Alex Denisov via cfe-dev


On Thu, Jul 13, 2017 at 2:24 AM Matthew Urquhart via cfe-dev <[hidden email]> wrote:
Hi Csaba,

Thanks very much for the reply - makes sense. I was originally having trouble with strings, but switched to ints for a shorter "minimal case."

In this case since the lambda returns an `int`, it's now `std::function<int()>` not `std::function<const int&()>` which on the surface seems it should be a mismatching type.

So this is where the kicker/punchline is - a lambda isn't a std::function, a lambda is just its own type with an op() overload.

std::function wraps any /compatible/ callable.

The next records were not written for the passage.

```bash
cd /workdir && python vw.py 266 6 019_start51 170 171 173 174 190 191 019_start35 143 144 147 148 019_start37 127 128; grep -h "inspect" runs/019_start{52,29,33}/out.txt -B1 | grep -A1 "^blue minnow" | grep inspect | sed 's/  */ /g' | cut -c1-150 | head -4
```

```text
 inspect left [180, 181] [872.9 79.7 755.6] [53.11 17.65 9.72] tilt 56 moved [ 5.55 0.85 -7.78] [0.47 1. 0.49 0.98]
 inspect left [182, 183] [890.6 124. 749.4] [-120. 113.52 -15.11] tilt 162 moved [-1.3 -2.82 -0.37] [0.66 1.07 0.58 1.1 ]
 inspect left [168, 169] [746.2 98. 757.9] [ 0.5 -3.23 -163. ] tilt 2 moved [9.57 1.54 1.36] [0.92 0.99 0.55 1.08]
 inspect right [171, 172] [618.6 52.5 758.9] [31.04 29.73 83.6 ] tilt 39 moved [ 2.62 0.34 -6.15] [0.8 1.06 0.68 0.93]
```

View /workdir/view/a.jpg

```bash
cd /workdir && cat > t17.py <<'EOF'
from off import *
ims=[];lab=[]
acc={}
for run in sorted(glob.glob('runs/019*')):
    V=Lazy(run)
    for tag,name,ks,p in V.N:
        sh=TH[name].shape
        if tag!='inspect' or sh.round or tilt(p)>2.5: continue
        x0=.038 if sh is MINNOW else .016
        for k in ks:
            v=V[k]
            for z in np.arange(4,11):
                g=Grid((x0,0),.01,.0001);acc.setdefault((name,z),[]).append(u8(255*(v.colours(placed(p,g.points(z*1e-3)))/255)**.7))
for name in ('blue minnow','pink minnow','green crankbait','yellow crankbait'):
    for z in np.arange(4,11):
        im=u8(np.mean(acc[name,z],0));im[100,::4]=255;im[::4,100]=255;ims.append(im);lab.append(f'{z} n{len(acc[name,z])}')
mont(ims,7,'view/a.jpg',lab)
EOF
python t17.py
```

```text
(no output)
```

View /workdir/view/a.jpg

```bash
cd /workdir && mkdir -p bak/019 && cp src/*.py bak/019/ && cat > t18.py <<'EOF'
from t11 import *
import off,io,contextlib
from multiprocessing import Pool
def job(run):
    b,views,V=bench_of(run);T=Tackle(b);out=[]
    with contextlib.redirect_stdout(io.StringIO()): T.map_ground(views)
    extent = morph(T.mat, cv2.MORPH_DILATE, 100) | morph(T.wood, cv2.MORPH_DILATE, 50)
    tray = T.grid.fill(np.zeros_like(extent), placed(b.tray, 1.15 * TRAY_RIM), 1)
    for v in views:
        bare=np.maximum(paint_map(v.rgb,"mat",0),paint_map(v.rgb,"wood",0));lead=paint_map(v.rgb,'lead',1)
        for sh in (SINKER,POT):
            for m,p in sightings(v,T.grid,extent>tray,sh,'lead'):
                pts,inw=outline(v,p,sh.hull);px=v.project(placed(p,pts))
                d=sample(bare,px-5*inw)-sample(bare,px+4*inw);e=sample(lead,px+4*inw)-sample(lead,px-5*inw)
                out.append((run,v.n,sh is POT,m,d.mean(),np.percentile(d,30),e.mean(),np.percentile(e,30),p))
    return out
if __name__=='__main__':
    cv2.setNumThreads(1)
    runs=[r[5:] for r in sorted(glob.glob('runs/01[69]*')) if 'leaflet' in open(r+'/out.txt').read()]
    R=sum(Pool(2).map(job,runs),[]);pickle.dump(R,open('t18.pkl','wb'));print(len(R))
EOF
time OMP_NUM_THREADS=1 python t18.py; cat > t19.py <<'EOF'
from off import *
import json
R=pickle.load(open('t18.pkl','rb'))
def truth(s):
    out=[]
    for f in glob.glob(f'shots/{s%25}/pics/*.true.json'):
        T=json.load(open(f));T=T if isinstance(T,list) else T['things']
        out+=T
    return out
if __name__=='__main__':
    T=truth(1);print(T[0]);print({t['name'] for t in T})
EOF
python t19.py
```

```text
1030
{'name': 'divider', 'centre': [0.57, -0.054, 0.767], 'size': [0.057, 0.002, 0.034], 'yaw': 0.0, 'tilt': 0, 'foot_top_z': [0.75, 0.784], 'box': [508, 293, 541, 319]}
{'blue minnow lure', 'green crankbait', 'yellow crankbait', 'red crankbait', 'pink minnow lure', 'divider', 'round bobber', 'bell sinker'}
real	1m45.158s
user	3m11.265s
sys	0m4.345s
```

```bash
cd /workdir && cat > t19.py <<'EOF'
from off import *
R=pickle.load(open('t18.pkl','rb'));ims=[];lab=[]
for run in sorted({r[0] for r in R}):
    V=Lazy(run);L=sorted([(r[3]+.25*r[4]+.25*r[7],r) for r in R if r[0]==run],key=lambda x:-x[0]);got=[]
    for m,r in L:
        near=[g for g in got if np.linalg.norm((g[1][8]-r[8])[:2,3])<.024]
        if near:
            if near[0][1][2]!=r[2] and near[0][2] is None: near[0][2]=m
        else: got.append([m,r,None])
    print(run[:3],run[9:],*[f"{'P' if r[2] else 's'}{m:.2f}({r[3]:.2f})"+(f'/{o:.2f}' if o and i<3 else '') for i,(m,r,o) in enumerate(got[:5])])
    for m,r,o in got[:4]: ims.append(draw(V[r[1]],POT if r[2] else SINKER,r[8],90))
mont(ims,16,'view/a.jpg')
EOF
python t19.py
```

So basically if you have some callable object 'f' and this is valid:

  T1 g(T2 t2, <and so on>) {
    return f(std::forward<T2>(t2), <and so on>);
  }
 
then 'f' is implicitly convertible to std::function<T1(T2, <and so on>)>

What that means in reality is that, yes, because this is valid (yet buggy):

  int f();
  const int &g() {
    return f();
  }

so is this:

  std::function<const int&()> g = f;

You can get similar kinds of issues with parameters too:

  void f(bool);
  std::function<void(T*)> g = f; //valid but perhaps surprising (f(true) if g(non-null), f(false) if g(null-pointer))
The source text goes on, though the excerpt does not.